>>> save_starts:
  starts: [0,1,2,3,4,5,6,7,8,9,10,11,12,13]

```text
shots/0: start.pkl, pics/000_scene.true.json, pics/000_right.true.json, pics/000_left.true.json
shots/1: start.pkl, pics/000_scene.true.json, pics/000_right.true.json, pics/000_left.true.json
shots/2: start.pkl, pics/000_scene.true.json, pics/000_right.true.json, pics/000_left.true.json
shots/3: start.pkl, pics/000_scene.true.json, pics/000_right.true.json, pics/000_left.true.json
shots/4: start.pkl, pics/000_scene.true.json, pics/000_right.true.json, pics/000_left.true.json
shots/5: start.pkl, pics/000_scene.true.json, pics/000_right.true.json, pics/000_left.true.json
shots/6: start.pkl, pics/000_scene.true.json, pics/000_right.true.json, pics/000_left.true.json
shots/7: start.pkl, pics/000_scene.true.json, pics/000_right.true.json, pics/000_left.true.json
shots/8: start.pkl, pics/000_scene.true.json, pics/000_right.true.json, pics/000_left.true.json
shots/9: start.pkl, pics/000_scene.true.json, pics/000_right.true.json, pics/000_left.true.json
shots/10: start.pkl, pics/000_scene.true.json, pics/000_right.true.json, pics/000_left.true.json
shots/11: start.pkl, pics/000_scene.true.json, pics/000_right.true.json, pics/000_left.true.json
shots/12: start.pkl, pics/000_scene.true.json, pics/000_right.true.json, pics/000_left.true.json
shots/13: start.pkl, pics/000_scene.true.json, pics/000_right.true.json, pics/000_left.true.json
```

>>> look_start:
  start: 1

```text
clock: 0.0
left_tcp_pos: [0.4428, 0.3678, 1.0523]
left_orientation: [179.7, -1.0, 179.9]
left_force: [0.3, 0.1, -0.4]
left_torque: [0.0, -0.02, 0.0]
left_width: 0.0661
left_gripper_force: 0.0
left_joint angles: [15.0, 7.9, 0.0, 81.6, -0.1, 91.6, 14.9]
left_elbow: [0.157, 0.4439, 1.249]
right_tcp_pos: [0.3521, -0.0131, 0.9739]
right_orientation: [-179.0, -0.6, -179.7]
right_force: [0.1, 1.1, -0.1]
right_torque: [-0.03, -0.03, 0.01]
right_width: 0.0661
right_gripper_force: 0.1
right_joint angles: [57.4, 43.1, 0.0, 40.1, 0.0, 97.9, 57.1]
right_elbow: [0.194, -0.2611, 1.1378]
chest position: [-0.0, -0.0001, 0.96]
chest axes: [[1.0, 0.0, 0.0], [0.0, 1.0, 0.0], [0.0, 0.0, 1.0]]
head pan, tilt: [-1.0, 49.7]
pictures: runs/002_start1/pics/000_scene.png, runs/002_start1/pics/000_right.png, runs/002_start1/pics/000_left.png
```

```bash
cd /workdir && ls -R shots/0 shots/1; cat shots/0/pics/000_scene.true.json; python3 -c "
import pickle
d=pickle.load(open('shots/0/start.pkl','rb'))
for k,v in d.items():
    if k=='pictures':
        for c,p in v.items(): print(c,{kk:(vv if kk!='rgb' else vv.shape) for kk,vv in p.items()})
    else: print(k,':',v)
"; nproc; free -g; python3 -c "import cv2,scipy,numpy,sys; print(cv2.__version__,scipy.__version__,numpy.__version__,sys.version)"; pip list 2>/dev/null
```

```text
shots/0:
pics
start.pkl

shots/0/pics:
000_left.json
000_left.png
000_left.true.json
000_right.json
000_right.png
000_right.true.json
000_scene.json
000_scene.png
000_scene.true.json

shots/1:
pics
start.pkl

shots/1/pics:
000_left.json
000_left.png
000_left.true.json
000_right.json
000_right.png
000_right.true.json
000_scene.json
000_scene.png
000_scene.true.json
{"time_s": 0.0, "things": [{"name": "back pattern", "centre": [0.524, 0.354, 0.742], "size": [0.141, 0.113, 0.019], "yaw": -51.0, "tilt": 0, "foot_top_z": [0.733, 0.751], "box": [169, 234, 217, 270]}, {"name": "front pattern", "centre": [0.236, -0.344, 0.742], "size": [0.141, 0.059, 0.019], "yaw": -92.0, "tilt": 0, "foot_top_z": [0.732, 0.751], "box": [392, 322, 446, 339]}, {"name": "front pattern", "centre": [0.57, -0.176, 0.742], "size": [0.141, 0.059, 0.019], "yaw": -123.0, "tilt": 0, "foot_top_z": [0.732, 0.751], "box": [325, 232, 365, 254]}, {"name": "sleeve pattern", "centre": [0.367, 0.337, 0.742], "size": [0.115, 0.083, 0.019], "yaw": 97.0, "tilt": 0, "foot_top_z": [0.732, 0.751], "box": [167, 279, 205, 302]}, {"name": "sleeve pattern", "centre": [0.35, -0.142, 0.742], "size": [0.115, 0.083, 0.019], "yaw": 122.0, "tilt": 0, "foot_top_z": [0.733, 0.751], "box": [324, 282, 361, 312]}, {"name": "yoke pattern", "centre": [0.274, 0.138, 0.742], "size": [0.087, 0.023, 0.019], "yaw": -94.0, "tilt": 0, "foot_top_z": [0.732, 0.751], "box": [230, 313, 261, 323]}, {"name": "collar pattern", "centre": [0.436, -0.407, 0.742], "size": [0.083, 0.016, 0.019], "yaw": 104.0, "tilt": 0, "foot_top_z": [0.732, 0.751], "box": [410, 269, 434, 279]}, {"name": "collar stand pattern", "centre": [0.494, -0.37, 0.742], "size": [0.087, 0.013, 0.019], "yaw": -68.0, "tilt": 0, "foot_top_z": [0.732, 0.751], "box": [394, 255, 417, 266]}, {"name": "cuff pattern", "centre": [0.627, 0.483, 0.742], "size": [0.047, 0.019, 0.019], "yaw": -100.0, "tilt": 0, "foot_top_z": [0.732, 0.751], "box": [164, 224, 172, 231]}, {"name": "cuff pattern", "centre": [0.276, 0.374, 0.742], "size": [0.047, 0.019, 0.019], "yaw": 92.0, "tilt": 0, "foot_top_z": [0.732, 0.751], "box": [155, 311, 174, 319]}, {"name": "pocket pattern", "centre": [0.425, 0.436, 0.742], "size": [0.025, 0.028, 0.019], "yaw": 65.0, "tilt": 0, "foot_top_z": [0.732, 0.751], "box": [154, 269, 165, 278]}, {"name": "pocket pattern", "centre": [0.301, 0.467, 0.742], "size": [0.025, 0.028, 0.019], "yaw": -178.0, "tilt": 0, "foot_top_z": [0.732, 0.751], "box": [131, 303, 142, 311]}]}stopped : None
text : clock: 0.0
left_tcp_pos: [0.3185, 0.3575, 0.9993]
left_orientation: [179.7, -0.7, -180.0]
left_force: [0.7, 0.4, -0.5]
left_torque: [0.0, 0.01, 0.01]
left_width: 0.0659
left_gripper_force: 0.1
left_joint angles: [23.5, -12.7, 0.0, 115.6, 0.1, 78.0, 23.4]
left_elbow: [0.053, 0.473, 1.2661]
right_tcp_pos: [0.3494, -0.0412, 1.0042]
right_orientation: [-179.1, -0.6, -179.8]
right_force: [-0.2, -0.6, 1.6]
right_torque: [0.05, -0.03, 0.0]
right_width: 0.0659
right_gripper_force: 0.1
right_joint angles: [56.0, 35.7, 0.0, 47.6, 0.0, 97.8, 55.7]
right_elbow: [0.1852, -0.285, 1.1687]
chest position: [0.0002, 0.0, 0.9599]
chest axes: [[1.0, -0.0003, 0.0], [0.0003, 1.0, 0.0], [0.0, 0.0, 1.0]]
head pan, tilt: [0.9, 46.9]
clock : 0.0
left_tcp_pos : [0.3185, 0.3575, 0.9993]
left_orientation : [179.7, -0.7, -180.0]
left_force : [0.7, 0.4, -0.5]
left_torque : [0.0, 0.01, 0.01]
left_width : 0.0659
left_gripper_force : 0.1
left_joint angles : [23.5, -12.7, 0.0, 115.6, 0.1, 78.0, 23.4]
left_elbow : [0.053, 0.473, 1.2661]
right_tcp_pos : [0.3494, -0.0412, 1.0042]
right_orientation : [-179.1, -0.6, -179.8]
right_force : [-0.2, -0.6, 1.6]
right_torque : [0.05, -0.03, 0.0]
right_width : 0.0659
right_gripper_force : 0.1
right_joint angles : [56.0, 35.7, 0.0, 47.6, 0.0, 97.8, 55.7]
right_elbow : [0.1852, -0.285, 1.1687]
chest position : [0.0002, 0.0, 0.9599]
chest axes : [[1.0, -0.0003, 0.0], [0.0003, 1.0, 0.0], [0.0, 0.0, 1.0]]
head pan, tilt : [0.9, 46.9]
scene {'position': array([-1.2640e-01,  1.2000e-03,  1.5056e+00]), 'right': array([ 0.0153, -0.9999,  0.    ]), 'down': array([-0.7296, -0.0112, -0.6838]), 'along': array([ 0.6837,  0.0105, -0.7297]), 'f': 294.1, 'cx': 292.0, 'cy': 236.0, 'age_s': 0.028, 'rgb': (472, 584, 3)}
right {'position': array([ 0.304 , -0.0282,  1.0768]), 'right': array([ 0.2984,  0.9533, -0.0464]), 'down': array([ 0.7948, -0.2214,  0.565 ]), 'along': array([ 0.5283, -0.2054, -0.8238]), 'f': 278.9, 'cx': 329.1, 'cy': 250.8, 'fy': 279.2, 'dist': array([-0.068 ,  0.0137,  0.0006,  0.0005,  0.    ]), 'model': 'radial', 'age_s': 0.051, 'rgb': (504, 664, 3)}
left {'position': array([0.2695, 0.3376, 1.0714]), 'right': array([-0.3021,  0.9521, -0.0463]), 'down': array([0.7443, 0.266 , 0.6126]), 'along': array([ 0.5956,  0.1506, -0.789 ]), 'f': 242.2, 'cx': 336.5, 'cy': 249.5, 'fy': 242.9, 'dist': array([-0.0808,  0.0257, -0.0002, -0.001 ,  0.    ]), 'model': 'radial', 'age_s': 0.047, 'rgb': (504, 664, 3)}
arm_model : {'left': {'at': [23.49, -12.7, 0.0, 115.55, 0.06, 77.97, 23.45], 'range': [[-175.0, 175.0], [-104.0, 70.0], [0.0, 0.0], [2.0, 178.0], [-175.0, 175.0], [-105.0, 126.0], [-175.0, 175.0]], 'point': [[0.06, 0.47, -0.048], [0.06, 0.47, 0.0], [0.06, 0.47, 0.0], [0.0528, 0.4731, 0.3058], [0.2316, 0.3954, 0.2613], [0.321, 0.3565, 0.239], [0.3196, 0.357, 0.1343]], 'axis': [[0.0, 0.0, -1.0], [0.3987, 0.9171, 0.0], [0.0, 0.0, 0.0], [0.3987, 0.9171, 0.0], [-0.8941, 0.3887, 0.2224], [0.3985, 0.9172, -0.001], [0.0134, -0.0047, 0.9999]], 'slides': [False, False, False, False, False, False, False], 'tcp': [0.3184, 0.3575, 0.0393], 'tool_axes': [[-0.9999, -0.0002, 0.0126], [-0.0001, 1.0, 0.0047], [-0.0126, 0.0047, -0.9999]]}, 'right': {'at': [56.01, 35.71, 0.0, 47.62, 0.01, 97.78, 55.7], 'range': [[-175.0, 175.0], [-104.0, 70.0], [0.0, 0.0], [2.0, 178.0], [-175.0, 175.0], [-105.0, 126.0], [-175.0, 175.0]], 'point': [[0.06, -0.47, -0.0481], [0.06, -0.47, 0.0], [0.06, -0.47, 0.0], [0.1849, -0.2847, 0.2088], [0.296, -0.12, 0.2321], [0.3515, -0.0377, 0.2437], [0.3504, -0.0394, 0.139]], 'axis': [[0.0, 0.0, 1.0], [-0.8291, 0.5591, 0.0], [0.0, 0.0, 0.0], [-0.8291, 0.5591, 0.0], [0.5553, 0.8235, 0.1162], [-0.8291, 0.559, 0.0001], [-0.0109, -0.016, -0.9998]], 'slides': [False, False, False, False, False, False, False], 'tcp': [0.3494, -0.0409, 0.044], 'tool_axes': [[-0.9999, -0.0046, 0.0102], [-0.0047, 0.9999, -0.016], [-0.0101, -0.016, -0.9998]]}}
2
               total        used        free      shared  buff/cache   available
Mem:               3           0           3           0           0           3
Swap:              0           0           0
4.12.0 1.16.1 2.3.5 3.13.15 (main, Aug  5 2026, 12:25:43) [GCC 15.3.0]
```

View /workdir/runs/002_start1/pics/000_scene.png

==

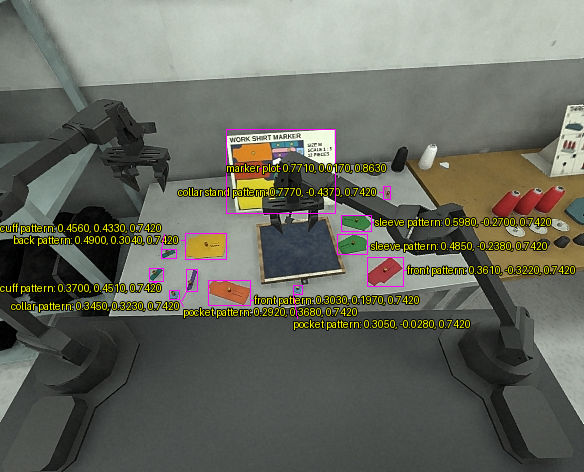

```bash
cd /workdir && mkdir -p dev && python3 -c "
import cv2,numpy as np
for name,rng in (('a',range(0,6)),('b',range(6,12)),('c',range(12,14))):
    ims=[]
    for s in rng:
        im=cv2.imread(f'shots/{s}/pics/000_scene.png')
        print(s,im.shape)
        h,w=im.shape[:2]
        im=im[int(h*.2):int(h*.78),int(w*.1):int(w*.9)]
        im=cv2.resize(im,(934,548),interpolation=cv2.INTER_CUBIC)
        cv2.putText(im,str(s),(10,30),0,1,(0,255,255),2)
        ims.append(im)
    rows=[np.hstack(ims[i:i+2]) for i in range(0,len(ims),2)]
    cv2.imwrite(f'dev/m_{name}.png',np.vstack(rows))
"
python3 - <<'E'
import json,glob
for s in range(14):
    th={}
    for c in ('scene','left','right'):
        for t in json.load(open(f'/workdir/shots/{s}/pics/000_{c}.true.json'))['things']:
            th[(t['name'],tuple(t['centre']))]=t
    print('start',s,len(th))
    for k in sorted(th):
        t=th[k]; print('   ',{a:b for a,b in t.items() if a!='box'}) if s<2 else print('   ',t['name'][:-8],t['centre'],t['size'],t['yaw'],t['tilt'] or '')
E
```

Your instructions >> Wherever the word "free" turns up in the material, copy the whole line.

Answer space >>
"; nproc; free -g; python3 -c "import cv2,scipy,numpy,sys; print(cv2.__version__,scipy.__version__,numpy.__version__,sys.version)"; pip list 2>/dev/null
               total        used        free      shared  buff/cache   available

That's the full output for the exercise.